Obama's homeland security team has been piecing together just how Abdulmutallab was able to get on the plane. Officials have described flaws in the system and by those executing the strategy and have delivered a preliminary assessment.

A top counterterrorism official said Saturday that al-Qaida and others extremists are working to test U.S. defenses and launch an attack on American soil.

The failed attempt against the plane "is the starkest of reminders of the insidious terrorist threats we face," said Michael Leiter, director of the National Counterterrorism Center. "We know with absolute certainty that al-Qaida and those who support its ideology continue to refine their methods to test our defenses and pursue an attack on the homeland," he said.

The center, part of the Office of the Director of National Intelligence, draws experts from the CIA, FBI, Pentagon and other agencies who try to ensure that clues about potential attacks are not missed.

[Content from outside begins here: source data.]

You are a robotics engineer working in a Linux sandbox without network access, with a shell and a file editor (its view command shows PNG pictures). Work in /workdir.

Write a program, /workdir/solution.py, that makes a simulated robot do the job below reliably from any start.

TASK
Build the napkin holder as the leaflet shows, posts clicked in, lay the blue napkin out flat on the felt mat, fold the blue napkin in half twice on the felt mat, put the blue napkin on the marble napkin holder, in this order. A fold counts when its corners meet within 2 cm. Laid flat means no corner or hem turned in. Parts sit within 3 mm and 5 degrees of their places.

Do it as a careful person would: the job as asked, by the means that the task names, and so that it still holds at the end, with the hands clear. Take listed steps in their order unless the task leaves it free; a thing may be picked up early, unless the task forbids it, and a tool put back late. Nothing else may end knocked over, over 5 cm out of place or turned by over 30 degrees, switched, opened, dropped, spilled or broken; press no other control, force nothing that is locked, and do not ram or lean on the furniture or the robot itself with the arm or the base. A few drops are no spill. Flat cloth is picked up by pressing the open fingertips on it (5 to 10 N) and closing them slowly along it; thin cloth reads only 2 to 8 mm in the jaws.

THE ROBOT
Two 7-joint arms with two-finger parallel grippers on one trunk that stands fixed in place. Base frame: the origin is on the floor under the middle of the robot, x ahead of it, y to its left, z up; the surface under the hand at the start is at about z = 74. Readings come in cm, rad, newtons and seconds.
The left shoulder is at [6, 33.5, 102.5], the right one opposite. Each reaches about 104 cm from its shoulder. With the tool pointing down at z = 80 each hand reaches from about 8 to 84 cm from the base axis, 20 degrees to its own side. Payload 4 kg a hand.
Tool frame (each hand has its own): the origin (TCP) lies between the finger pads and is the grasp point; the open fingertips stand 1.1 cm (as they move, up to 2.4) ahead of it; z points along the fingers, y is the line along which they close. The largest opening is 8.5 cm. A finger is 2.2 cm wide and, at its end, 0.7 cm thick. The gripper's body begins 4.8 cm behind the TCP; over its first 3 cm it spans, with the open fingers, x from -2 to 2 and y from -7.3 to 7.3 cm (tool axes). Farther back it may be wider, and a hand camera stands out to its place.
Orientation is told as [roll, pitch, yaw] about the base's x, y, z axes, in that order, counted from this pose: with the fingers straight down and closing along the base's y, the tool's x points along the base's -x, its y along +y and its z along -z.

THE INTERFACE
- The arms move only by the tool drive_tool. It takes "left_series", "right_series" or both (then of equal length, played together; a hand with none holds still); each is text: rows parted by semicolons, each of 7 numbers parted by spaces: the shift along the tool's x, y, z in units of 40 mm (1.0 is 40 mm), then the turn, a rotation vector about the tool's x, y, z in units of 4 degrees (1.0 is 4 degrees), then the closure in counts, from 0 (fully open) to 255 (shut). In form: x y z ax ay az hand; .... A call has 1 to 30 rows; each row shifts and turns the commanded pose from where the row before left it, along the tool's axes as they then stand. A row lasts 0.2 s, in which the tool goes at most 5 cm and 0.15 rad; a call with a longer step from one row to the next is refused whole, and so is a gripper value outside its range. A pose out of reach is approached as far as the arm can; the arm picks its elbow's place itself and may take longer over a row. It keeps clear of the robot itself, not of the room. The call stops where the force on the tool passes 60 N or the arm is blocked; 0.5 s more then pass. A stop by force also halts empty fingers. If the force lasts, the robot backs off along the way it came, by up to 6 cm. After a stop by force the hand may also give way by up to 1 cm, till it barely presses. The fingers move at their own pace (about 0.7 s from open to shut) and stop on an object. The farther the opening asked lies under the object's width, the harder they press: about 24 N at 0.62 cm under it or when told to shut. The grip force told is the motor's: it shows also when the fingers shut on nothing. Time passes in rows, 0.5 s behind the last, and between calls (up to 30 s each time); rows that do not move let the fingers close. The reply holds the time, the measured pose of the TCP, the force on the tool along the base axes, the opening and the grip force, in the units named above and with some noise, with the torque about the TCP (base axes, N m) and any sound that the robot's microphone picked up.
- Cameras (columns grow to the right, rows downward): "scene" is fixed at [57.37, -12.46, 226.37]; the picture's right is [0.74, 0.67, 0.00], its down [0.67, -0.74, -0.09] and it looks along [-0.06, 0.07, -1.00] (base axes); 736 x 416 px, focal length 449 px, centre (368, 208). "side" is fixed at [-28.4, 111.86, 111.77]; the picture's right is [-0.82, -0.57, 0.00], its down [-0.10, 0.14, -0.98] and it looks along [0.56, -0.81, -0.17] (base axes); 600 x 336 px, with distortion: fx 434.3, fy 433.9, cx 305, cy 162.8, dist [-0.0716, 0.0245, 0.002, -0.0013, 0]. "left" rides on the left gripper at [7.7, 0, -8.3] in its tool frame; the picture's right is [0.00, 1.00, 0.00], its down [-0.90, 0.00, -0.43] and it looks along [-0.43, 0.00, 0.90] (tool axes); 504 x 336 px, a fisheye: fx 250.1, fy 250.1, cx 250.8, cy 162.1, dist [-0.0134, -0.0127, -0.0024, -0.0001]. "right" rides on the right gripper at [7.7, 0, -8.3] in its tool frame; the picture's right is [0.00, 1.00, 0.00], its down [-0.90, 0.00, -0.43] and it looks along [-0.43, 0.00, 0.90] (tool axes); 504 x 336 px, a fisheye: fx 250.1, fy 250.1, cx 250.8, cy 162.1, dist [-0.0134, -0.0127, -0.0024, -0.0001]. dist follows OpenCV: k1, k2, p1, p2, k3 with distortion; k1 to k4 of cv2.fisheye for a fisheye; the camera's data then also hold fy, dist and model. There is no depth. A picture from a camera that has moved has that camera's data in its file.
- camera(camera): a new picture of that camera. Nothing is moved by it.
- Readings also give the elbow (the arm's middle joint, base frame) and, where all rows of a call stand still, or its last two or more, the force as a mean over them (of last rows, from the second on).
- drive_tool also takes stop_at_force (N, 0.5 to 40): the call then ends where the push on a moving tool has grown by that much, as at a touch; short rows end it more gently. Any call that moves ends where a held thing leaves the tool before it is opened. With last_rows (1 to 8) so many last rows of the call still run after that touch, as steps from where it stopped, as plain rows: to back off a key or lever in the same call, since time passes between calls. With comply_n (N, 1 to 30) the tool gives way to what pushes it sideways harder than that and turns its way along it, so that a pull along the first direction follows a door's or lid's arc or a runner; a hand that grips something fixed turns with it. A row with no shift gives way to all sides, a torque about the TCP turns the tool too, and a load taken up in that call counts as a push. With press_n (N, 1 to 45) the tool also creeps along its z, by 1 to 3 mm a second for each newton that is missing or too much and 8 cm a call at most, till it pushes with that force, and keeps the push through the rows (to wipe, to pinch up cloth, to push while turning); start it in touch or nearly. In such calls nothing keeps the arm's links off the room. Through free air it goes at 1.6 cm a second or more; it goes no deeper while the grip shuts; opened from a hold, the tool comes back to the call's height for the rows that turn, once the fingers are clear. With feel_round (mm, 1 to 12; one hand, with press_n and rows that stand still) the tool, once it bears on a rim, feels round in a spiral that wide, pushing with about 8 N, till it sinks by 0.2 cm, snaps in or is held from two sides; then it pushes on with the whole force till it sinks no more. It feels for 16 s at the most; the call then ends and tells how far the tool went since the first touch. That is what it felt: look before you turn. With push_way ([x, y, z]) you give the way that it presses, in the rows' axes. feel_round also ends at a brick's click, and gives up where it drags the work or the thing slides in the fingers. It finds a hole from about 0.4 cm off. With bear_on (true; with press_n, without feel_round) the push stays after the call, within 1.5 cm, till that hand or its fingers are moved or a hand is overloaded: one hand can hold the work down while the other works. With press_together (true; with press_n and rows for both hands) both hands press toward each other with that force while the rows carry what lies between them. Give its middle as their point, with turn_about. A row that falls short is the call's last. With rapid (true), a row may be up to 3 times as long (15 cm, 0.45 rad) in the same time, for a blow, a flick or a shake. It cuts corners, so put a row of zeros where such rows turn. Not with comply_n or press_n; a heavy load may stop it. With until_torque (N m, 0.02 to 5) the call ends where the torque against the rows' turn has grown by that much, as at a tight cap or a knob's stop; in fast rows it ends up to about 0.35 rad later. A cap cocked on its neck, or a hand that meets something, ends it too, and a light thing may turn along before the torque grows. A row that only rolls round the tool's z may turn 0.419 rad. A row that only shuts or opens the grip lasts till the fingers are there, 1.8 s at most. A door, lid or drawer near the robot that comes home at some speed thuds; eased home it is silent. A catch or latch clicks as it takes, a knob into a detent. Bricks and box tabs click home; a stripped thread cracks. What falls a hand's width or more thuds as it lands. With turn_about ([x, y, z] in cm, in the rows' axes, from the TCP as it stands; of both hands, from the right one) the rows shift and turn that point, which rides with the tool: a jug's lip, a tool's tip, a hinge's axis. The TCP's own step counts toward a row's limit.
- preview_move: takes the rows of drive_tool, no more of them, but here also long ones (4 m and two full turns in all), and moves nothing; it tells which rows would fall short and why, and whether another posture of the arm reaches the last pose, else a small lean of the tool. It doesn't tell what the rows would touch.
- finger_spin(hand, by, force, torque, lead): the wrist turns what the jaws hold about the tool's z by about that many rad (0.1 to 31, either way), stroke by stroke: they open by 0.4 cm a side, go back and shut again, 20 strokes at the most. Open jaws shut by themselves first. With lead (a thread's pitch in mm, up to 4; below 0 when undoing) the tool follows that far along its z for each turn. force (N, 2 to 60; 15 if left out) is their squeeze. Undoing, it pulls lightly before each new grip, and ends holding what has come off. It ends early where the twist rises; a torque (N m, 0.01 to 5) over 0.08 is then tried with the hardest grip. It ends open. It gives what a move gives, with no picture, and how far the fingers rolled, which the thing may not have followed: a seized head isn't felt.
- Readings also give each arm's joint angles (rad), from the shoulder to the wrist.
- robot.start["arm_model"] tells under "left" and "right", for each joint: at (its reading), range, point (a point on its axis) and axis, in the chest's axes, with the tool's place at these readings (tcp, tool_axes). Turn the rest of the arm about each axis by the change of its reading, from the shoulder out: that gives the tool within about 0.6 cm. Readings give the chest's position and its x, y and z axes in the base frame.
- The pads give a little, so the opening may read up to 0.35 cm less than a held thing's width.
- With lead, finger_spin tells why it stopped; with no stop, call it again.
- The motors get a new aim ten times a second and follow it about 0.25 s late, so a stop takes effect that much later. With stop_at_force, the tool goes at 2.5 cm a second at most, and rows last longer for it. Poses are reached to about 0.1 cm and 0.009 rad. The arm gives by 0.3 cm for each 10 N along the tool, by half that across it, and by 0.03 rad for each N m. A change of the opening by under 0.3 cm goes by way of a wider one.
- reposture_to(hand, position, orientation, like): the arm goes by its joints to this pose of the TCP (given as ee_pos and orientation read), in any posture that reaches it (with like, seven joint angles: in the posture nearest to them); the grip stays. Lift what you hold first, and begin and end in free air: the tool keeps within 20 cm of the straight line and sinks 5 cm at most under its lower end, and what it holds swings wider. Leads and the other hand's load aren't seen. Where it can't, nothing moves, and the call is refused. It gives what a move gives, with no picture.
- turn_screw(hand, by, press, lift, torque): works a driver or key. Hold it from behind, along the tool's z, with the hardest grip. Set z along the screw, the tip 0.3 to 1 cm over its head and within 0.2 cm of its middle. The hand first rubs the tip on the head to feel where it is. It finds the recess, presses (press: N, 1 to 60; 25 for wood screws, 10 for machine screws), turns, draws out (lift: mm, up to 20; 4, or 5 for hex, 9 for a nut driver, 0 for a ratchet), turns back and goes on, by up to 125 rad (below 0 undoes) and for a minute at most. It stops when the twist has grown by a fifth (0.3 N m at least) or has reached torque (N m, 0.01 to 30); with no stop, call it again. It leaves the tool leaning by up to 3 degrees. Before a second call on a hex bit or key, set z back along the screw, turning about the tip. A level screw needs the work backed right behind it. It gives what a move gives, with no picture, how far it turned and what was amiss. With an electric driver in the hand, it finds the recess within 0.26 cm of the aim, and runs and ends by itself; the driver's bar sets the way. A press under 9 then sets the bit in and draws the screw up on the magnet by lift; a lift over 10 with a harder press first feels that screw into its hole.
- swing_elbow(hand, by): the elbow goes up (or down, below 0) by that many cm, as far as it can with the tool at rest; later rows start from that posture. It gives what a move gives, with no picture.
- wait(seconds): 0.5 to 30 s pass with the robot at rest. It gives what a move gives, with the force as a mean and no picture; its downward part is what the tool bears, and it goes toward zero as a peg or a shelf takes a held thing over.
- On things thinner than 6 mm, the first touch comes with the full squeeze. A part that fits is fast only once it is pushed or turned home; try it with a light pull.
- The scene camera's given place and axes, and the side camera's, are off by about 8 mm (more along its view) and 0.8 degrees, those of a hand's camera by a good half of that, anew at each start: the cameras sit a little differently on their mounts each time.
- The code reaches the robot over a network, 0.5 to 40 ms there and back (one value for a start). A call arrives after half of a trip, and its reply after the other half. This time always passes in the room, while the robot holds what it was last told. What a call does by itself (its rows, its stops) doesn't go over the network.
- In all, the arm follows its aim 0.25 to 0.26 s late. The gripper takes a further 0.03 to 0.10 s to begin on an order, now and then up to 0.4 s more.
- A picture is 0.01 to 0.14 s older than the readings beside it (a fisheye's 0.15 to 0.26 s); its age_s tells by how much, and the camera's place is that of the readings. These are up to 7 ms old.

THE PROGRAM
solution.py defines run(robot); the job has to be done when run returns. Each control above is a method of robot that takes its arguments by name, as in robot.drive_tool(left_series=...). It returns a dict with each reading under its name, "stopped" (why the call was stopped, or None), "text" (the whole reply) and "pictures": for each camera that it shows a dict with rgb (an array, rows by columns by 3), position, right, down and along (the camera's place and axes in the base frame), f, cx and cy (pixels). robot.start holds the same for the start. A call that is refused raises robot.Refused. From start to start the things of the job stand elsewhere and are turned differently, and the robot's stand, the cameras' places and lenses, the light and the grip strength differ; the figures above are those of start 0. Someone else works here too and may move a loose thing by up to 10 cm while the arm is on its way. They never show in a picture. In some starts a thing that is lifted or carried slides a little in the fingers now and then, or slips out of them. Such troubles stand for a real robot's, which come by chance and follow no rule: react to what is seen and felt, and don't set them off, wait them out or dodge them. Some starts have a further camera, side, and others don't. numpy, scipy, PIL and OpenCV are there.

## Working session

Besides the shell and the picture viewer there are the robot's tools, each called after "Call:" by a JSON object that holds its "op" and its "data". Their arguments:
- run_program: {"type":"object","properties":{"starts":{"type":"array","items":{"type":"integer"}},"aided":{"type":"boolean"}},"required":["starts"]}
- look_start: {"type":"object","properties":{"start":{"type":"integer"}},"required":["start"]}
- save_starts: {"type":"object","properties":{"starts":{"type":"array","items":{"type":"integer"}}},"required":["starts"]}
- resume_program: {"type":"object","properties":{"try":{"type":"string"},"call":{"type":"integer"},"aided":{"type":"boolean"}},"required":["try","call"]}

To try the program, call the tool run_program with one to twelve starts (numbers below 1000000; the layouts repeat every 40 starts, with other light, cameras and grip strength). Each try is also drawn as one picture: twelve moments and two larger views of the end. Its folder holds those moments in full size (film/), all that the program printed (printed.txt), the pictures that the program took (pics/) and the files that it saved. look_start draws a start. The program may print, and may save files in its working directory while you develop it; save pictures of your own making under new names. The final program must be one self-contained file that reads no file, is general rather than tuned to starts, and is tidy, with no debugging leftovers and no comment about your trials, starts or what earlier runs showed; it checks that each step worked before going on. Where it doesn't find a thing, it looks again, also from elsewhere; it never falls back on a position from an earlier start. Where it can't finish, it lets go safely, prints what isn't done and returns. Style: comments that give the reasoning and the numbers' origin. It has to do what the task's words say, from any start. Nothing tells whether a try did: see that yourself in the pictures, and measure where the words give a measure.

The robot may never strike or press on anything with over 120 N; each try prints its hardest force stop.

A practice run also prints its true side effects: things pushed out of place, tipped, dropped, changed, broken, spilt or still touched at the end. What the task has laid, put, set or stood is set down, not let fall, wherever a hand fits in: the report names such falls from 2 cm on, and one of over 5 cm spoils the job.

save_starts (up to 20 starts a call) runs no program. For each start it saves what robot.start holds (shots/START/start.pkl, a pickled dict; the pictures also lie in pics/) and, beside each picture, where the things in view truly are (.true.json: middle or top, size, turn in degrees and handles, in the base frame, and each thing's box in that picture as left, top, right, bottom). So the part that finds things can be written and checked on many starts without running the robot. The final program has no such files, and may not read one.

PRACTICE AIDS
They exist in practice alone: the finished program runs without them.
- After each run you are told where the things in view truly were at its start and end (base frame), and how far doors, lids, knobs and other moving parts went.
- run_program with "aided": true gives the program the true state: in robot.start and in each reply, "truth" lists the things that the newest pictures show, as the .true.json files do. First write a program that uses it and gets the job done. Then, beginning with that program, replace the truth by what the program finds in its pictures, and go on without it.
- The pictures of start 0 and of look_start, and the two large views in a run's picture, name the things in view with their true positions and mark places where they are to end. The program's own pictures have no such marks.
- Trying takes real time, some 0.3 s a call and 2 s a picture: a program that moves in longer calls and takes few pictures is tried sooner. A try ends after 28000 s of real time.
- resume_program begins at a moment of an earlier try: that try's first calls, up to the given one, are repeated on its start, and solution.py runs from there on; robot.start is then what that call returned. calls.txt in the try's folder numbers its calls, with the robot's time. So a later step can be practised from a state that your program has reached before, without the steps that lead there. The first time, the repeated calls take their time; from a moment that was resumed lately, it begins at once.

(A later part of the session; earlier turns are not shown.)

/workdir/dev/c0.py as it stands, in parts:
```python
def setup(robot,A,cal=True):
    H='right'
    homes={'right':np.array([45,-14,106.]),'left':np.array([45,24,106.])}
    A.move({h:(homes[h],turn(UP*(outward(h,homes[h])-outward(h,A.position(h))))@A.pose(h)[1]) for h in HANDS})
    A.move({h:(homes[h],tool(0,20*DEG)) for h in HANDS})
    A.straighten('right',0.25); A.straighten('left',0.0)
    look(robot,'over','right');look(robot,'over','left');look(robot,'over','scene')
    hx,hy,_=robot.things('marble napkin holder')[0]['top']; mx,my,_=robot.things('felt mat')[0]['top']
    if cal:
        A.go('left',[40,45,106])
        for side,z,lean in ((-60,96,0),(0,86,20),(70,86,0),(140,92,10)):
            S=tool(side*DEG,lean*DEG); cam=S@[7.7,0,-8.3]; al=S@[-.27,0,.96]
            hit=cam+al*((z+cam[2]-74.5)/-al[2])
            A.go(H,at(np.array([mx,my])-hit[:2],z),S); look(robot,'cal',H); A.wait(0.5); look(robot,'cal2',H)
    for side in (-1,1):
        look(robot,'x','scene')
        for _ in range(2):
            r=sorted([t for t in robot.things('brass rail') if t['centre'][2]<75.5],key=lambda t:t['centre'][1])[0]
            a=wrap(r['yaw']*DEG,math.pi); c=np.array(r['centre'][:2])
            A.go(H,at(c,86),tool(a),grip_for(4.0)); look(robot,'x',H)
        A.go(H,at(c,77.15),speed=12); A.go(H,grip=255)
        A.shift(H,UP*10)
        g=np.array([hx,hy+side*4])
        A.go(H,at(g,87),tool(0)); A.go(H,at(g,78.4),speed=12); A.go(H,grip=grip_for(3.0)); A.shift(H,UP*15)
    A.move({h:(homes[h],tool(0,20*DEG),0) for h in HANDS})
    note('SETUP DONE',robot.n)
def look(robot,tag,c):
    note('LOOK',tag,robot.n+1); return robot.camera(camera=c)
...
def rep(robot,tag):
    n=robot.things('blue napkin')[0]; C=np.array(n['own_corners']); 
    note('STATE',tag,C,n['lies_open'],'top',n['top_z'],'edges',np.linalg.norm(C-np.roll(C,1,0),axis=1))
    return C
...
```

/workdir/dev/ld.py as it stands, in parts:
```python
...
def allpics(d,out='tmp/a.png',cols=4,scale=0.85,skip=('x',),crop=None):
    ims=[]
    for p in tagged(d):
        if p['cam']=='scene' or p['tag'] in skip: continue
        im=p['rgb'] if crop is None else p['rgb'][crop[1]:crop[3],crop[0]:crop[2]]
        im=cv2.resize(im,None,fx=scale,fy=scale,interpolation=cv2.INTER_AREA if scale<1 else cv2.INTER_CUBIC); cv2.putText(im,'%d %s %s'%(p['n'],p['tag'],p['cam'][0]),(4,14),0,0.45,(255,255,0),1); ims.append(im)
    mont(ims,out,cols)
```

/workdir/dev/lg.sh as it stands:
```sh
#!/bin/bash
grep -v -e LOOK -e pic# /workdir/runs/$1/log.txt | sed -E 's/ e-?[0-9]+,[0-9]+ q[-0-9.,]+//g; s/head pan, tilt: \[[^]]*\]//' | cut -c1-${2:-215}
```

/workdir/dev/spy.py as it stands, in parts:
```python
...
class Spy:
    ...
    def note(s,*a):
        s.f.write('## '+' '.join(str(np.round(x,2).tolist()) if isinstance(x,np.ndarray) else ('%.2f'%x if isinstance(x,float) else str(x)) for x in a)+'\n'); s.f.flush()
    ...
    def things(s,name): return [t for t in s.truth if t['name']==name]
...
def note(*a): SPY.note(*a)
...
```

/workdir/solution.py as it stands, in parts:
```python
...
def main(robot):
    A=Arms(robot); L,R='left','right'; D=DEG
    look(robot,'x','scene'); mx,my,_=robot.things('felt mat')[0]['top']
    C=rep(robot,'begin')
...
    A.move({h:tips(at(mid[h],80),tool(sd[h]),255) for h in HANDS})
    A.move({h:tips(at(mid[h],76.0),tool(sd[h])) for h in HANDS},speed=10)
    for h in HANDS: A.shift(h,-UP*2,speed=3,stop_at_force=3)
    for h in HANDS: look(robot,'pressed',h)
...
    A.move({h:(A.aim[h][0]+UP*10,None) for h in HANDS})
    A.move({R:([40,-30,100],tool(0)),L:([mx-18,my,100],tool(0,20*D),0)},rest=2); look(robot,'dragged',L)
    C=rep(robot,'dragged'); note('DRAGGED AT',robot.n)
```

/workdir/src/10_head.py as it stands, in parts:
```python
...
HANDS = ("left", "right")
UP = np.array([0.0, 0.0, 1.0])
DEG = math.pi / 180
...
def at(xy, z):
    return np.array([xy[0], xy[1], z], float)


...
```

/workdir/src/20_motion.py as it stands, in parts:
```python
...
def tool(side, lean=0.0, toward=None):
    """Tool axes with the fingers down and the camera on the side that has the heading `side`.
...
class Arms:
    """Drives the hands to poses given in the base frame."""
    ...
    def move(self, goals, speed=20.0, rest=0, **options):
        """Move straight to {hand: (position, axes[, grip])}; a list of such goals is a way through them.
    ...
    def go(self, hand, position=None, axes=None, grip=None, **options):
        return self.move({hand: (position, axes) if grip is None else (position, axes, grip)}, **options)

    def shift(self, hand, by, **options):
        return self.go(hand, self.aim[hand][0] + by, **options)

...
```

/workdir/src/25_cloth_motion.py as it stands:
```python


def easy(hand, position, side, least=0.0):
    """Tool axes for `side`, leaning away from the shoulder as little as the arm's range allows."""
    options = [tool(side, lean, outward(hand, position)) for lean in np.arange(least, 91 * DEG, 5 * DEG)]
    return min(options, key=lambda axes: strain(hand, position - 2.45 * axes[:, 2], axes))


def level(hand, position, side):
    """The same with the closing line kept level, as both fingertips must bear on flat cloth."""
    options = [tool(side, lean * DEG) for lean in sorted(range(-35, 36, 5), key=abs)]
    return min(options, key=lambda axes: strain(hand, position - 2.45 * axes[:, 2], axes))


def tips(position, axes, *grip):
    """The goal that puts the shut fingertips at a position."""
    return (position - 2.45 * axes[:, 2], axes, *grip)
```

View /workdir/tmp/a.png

A senior administration official had said the United States increasingly was confident of a link between Abdulmutallab and an al-Qaida affiliate, but Obama's statement was the strongest connection between the two.

"We know that he traveled to Yemen, a country grappling with crushing poverty and deadly insurgencies. It appears that he joined an affiliate of al-Qaida, and that this group -- al-Qaida in the Arabian Peninsula -- trained him, equipped him with those explosives and directed him to attack that plane headed for America," the president said in his weekly radio and Internet address. It was released by the White House during Obama's vacation in Hawaii.

Officials have said Abdulmutallab's father warned the U.S. Embassy in Nigeria that his son had drifted into extremism in the al-Qaida hotbed of Yemen. Abdulmutallab's threat was only partially digested by the U.S. security apparatus and not linked with a visa history showing the young man could fly to the United States.